To start the lesson, ask students what they already know about slope. They may know terms such as rate of change and rise over run. Often, students have recollection of these terms but don't remember or understand what they mean or how they relate to slope.
Ask students what it means to have positive or negative
slope. Encourage a student to come to the front of the room and draw a
line with positive slope. Ask classmates if they agree that the line
has positive slope, and then ask how they can tell.
A line with positive slope is pointing upward as you
look to the right. You always want to see if the line is pointing
upward or downward on the right side of the graph, just as we read to the right.
Sketch these two lines with positive slope for students to see.
Ask students to tell you all they can about the two graphs. What's the
same? What's different? Emphasize that although both lines have
positive slope, there is something different about the direction in
which they point. Explain that this description of how slanted a line is can be described by a number called its slope.
Now, draw a third line that has the same slope as the first line, but a different y-intercept. Ask students again for comparisons.
Students should eventually recognize that the third line has the same
slope as the first line. Once they do, they are ready to think about
the slope number as a description of how slanted a line is.
Use the activity sheet for practice and enforcement.
The activity sheet guides students through a process for finding the
slope of a given line. Page 1 is meant to be completed as a class, so
having an overhead slide of this page will be helpful.
Distribute the activity sheets and make sure each student has 1
or 2 colored pencils. Many students enjoy using a colored pencil to
draw and shade the slope triangle, and doing so makes the lesson more
memorable. You might ask students to use one color when they're drawing
the triangle for a line with positive slope, and another color for
triangles representing negative slope.
Shade in the slope triangles with students as shown below.
Encourage students to simplify their fractions on page 1 of the
activity sheet. Point out that for each line, the simplified forms of
the fractions are equivalent — no matter which two points on the line
you student use, or how large the triangle is, you get the correct
On page 2, students are given the slope triangle in the first 3
examples (the top row). In the next 3 examples (middle row), they are
given only the points to use to draw the triangle. In the last 3
examples (bottom row), students have to find the points themselves
before drawing the triangle and determining the slope. The idea here is
to gradually get students comfortable with finding the slope.
While students work on page 2, be sure that they:
- Simplify all fractions
- Determine which lines have negative slope and use a negative fraction to represent the slope of these lines.
This exercise provides students with the skill of finding the
slope of a line from a graph. This skill can be applied to less
abstract examples using real data from a table or a graph.
Questions for Students
1. Which, if any, of the fractions did you have to simplify when you found the slope of a line? How can you avoid the need to simplify a fraction?
2. Suppose you have identified 3 slope triangles for a line to help you find the correct slope. What can you say about the relationship between these triangles?
3. Explain the difference between a line with positive slope and a line with negative slope.

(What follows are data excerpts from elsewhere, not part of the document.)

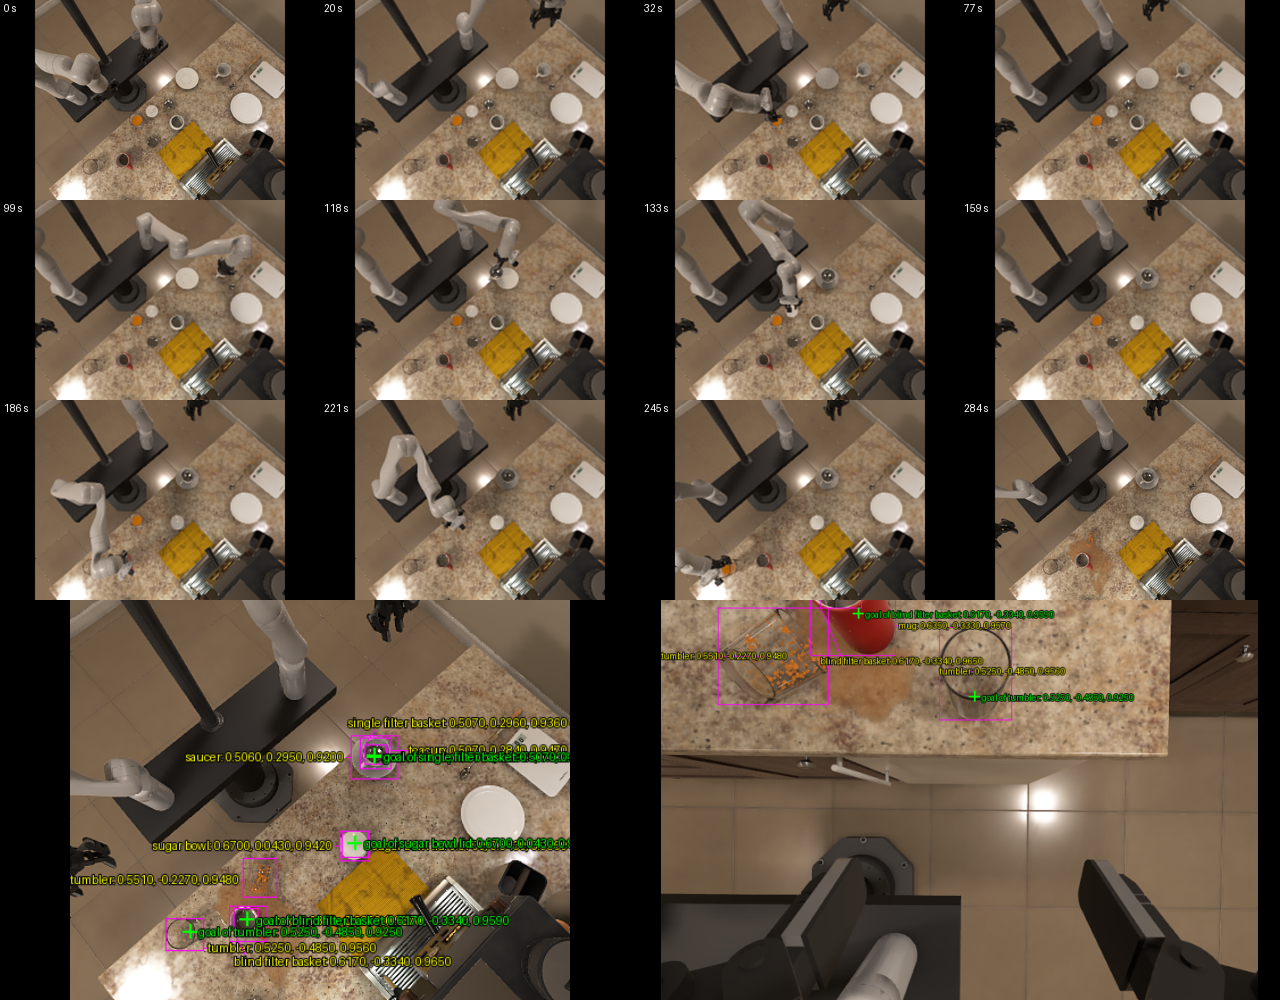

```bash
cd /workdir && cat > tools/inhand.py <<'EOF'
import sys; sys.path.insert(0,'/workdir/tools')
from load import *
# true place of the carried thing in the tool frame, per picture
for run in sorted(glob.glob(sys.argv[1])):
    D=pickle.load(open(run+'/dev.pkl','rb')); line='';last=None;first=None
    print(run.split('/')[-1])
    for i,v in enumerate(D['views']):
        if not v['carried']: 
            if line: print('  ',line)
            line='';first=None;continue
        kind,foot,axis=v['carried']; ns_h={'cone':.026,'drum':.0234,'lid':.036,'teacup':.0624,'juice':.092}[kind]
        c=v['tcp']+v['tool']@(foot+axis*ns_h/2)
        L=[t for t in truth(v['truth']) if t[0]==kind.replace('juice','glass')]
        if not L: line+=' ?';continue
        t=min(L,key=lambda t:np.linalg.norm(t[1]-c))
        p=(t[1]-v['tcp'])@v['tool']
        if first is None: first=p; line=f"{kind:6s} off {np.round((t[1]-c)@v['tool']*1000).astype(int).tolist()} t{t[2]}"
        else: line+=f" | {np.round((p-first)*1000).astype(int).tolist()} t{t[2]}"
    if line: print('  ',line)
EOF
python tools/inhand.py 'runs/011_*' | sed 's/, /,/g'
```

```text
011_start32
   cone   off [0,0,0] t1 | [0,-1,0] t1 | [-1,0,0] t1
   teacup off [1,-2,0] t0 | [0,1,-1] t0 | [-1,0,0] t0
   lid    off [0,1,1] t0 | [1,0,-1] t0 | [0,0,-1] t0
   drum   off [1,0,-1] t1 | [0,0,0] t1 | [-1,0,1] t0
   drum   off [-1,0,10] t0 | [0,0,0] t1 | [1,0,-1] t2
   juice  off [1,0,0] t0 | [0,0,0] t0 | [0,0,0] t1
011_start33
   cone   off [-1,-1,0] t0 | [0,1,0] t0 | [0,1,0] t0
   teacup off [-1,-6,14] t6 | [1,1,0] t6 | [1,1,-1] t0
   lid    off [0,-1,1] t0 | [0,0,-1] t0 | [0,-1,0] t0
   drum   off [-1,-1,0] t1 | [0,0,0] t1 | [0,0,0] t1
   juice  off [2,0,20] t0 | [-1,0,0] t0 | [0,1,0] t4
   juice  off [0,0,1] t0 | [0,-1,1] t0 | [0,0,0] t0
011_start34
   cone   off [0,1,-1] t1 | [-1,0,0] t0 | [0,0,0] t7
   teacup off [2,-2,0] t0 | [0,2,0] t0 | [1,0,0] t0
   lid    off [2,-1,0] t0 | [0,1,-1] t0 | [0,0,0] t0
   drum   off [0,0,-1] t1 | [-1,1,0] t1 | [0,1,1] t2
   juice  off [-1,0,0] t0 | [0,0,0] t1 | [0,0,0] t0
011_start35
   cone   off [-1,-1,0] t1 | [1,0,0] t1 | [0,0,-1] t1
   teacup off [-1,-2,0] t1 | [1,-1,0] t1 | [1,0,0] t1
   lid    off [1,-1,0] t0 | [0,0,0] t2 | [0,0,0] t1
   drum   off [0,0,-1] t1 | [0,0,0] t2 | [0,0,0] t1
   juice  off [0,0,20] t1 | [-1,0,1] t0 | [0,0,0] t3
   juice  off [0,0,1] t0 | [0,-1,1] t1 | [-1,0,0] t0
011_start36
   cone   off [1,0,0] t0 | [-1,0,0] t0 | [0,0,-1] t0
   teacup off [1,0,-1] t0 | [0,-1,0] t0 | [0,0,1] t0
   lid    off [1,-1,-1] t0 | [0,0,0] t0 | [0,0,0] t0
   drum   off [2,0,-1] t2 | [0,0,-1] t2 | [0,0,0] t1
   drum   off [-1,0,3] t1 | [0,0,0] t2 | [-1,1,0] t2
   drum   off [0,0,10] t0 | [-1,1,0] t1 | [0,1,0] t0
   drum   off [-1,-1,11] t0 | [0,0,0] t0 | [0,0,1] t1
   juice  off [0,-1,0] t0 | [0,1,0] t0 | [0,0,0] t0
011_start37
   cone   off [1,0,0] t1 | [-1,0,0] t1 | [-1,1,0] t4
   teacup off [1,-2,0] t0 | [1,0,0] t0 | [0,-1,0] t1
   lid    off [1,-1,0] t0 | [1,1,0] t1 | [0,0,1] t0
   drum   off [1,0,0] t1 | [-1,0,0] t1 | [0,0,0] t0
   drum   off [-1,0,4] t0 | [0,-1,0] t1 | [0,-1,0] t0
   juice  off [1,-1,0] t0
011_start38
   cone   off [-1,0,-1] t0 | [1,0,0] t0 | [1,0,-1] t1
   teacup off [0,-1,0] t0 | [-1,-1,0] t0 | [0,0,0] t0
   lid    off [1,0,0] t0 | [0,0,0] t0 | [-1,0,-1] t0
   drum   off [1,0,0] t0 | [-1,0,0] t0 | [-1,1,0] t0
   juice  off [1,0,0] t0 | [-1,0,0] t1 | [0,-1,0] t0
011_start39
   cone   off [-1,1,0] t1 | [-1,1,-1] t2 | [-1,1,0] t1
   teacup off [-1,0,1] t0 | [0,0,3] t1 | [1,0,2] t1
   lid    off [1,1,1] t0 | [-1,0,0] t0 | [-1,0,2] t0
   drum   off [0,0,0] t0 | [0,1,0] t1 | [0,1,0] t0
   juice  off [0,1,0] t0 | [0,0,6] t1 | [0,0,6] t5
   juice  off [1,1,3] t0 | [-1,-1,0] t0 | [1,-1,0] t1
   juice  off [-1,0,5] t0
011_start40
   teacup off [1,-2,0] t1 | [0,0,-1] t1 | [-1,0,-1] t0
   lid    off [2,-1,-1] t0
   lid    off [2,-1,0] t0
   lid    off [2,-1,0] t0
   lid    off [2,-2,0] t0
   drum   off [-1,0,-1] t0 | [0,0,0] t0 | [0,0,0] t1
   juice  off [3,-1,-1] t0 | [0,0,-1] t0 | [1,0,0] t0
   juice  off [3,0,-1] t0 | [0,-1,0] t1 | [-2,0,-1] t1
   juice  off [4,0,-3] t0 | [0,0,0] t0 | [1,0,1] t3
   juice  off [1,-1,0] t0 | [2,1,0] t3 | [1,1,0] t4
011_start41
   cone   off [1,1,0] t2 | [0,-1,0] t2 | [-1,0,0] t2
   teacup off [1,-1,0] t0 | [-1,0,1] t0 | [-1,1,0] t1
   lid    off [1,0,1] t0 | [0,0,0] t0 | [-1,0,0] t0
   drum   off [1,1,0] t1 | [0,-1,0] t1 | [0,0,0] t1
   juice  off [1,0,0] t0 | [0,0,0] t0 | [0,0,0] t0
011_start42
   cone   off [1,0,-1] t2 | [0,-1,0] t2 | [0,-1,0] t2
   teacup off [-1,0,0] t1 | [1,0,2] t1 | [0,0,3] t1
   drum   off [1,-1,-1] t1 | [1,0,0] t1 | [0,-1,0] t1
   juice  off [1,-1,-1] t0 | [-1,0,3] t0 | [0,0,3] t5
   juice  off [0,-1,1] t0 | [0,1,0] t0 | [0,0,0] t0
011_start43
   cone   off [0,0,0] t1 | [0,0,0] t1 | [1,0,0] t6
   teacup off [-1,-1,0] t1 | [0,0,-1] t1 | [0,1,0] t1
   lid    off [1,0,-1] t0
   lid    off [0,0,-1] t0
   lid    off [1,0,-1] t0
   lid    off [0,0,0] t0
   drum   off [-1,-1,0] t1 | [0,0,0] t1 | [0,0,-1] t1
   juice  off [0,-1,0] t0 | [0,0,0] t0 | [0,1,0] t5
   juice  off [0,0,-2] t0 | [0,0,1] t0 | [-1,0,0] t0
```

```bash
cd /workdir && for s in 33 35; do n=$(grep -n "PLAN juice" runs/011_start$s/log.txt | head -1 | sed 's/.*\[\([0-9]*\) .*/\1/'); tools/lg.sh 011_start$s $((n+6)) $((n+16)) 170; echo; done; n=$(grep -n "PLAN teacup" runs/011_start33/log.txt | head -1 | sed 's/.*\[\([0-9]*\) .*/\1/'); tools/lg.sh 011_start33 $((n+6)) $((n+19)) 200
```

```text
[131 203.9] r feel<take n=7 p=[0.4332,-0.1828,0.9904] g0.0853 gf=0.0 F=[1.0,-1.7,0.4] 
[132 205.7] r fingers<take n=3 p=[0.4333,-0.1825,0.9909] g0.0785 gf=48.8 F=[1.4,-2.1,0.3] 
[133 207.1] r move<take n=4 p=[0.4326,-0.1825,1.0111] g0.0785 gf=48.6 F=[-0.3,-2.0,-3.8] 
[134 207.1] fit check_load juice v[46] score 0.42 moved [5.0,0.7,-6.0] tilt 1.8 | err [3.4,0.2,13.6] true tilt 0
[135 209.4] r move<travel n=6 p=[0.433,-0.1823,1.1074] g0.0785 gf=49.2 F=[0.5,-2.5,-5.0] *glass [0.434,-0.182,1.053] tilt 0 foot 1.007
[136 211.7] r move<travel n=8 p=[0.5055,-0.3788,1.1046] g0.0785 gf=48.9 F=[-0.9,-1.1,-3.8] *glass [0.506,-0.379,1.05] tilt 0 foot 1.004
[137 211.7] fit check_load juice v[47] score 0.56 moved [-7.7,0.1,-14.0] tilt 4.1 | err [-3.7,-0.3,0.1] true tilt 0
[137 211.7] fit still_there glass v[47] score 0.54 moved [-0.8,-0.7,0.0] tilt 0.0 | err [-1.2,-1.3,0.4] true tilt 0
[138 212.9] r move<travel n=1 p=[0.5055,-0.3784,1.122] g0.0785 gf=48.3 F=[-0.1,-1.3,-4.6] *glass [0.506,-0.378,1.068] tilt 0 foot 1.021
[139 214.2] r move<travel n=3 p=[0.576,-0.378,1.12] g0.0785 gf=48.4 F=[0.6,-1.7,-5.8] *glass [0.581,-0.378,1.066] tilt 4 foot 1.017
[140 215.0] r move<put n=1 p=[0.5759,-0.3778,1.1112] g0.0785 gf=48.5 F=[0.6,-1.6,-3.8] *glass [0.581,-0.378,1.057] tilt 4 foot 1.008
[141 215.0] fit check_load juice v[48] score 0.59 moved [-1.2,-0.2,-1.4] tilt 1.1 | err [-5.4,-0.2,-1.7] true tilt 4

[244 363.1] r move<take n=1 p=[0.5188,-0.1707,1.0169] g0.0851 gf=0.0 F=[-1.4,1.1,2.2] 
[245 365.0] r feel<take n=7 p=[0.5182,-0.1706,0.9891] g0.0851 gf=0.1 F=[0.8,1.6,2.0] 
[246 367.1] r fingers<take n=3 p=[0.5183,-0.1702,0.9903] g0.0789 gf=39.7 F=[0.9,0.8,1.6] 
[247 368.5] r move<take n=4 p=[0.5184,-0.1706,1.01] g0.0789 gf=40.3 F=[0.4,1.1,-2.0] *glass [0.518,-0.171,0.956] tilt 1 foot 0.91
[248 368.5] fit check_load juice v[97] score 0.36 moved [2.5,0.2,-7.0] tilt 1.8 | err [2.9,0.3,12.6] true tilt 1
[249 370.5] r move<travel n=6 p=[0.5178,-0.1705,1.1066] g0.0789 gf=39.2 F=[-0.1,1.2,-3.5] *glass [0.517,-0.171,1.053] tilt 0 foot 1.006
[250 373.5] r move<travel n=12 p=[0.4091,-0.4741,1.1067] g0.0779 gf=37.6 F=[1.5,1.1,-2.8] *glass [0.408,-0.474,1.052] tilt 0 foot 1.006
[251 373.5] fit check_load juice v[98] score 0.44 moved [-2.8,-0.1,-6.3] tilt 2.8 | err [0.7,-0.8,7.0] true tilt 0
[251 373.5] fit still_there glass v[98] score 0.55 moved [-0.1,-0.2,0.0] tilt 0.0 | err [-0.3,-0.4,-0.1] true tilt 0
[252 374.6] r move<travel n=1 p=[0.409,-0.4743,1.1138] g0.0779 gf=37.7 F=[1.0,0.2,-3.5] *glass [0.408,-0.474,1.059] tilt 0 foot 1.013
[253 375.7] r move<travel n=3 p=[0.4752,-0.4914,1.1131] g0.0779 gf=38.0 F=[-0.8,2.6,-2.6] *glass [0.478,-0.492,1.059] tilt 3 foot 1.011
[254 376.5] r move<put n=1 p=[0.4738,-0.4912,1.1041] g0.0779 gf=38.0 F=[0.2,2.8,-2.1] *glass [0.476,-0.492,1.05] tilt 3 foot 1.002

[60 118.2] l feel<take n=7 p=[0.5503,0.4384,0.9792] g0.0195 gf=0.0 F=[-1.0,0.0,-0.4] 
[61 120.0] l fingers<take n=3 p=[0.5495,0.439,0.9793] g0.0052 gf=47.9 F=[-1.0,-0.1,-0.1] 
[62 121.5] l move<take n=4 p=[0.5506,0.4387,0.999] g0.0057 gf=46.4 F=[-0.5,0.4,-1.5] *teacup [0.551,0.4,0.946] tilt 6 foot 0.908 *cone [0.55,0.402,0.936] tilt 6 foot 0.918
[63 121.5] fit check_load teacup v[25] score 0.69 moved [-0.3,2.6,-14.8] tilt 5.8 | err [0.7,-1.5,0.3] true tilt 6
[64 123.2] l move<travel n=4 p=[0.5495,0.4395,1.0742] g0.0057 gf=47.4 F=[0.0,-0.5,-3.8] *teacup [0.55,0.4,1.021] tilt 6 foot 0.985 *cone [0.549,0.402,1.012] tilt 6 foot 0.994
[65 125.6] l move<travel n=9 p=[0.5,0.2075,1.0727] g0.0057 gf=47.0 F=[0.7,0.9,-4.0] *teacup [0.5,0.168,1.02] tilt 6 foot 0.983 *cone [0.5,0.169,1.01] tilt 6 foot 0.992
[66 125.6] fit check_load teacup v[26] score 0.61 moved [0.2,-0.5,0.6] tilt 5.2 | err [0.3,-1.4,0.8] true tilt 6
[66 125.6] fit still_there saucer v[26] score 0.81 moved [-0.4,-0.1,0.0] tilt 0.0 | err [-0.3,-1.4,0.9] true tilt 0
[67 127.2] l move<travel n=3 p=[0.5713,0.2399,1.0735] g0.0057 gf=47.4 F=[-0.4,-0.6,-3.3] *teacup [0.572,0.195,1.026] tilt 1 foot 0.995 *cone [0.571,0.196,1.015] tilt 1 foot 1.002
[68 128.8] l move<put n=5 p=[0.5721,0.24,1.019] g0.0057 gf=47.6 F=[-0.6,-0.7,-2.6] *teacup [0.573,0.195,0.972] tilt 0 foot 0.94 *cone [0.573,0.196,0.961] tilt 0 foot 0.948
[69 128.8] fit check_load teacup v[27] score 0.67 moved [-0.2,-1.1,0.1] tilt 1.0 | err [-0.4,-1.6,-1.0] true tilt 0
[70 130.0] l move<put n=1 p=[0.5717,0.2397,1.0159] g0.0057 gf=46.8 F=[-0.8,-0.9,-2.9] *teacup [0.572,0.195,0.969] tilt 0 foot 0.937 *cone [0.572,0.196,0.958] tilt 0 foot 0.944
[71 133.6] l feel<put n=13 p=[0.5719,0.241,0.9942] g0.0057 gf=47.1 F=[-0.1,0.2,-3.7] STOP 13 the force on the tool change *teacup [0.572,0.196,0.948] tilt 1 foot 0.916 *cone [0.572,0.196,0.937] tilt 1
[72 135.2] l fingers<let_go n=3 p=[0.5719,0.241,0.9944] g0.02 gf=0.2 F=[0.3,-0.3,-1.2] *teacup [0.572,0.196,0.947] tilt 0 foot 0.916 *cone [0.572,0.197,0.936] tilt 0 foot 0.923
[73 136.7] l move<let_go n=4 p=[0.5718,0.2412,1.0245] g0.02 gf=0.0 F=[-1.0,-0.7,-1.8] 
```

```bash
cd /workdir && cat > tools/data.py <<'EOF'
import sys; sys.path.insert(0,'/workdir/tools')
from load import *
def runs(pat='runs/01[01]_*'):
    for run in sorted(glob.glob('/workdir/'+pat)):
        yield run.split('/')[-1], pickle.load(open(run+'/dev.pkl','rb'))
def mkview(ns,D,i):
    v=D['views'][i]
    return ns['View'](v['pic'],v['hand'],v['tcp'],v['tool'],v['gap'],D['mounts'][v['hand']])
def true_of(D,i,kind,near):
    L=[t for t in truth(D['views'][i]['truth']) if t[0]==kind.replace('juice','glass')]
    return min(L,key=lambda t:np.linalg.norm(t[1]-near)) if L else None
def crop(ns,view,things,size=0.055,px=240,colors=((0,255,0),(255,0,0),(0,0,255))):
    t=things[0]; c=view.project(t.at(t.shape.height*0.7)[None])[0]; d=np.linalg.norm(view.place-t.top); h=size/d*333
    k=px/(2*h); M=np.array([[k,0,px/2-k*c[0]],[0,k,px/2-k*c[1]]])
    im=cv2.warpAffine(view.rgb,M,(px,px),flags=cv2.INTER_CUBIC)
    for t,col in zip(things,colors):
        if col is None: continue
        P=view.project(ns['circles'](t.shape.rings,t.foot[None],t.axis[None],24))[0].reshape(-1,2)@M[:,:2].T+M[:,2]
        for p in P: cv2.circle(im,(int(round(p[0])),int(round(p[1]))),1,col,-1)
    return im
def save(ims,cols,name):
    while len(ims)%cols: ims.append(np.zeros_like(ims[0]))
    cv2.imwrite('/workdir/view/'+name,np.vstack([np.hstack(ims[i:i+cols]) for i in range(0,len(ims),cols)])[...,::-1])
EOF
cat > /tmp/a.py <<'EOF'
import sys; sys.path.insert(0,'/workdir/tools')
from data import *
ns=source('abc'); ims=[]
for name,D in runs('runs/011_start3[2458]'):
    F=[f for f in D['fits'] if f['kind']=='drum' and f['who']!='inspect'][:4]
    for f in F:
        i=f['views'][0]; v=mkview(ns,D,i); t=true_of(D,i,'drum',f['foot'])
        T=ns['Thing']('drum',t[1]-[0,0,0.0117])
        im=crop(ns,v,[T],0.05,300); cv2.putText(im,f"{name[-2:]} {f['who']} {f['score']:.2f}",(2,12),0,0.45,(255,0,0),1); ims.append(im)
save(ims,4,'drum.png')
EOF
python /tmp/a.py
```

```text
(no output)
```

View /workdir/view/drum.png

4. Explain the difference between a line with slope 1/2 and a line with slope 2/1.
- Describe what effect using slope triangles had on student understanding of slope.
- What difficulties did students have with this activity?
- How could you extend this activity to rate-of-change problems in the curriculum?
- Describe the effect using colored pencils has on student comprehension of slope.
Students will be able to:
- Determine if the slope of a line is positive or negative
- Express the slope of a line as a fraction
Common Core State Standards – Mathematics
Grade 8, Expression/Equation
Use similar triangles to explain why the slope m is the same between any two distinct points on a non-vertical line in the coordinate plane; derive the equation y = mx for a line through the origin and the equation y = mx + b for a line intercepting the vertical axis at b.
Grade 8, Functions
Construct a function to model a linear relationship between two quantities. Determine the rate of change and initial value of the function from a description of a relationship or from two (x, y) values, including reading these from a table or from a graph. Interpret the rate of change and initial value of a linear function in terms of the situation it models, and in terms of its graph or a table of values.